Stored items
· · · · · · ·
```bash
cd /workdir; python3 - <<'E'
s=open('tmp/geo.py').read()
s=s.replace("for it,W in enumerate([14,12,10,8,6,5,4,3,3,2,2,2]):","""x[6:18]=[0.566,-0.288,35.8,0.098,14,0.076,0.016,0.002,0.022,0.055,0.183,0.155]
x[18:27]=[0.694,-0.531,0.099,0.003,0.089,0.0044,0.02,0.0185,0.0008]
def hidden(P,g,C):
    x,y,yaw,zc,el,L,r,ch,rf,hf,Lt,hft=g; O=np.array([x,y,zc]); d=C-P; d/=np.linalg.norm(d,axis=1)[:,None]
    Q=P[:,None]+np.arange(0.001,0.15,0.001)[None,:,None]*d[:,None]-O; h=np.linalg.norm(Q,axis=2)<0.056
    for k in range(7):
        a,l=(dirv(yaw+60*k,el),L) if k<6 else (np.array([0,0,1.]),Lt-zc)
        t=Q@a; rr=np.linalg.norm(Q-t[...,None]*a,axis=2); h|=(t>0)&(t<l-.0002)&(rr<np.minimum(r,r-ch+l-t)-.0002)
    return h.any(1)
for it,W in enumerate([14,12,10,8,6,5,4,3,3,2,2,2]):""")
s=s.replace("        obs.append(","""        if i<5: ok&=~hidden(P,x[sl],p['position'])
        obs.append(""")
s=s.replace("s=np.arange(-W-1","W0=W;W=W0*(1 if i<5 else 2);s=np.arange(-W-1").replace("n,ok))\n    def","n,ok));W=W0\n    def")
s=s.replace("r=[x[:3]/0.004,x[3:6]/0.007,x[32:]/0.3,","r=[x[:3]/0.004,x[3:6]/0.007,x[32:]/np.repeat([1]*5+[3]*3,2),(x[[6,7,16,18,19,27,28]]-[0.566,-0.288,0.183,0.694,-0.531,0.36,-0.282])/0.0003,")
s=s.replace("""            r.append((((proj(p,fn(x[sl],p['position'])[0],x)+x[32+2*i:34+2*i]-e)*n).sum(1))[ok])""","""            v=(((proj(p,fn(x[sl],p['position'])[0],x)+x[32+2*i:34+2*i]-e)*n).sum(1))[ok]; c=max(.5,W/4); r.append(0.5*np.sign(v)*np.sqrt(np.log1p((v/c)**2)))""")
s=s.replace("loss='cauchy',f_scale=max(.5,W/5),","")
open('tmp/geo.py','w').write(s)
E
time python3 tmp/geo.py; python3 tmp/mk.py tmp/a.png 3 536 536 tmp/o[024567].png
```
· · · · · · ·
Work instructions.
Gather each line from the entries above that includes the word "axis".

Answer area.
    x,y,yaw,zc,el,L,r,ch,rf,hf,Lt,hft=g; O=np.array([x,y,zc]); d=C-P; d/=np.linalg.norm(d,axis=1)[:,None]
    Q=P[:,None]+np.arange(0.001,0.15,0.001)[None,:,None]*d[:,None]-O; h=np.linalg.norm(Q,axis=2)<0.056
        t=Q@a; rr=np.linalg.norm(Q-t[...,None]*a,axis=2); h|=(t>0)&(t<l-.0002)&(rr<np.minimum(r,r-ch+l-t)-.0002)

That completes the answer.